- experimental quantum science is set to become a commercial reality thanks to government investment
- industry funding for quantum innovation programmes will overtake government investment for the first time
- combined investment hits a £1 billion milestone, showing the government’s modern Industrial Strategy is boosting investment and helping the UK lead the world in new technologies
Experimental quantum science is set to become a commercial reality through planned joint government and industry investment of over £350 million, taking projects from research stage to product testing.

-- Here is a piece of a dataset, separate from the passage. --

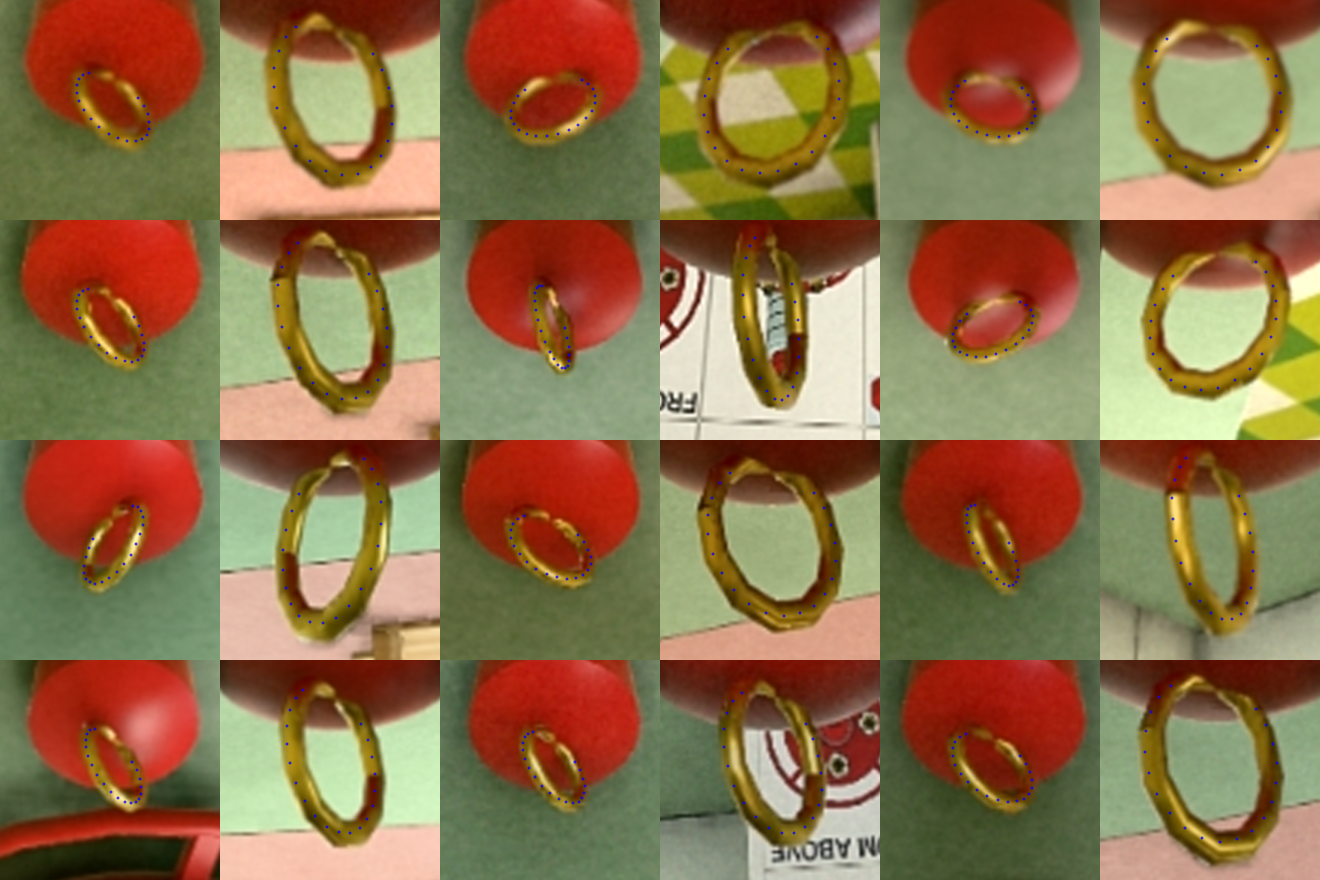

Total investment through the National Quantum Technologies Programme will pass a major £1 billion investment milestone since its inception in 2014. The investment has secured the UK’s status as a world-leader in quantum science and technologies, keeping pace with the US and China.
The milestone comes as government confirms a £153 million funding boost through the Industrial Strategy Challenge Fund. This has been more than matched by industry, with over £200 million of investment expected from the private sector.
Industry spending on quantum research and development through the fund will overtake government investment for the first time – showing business is confident in the commercial potential of the UK’s world-leading research. This milestone shows the UK is moving in the right direction towards our target in the modern Industrial Strategy to invest 2.4% of GDP in research and development by 2027.
Science Minister Chris Skidmore said:
This milestone shows that Quantum is no longer an experimental science for the UK. Investment by government and businesses is paying off, as we become one of the world’s leading nations for quantum science and technologies. Now industry is turning what was once a futuristic pipedream into life-changing products.
This is our modern Industrial Strategy in action – taking the most innovative ideas from our world-leading researchers and showing how they can be applied, from diagnosing diseases to detecting gas leaks.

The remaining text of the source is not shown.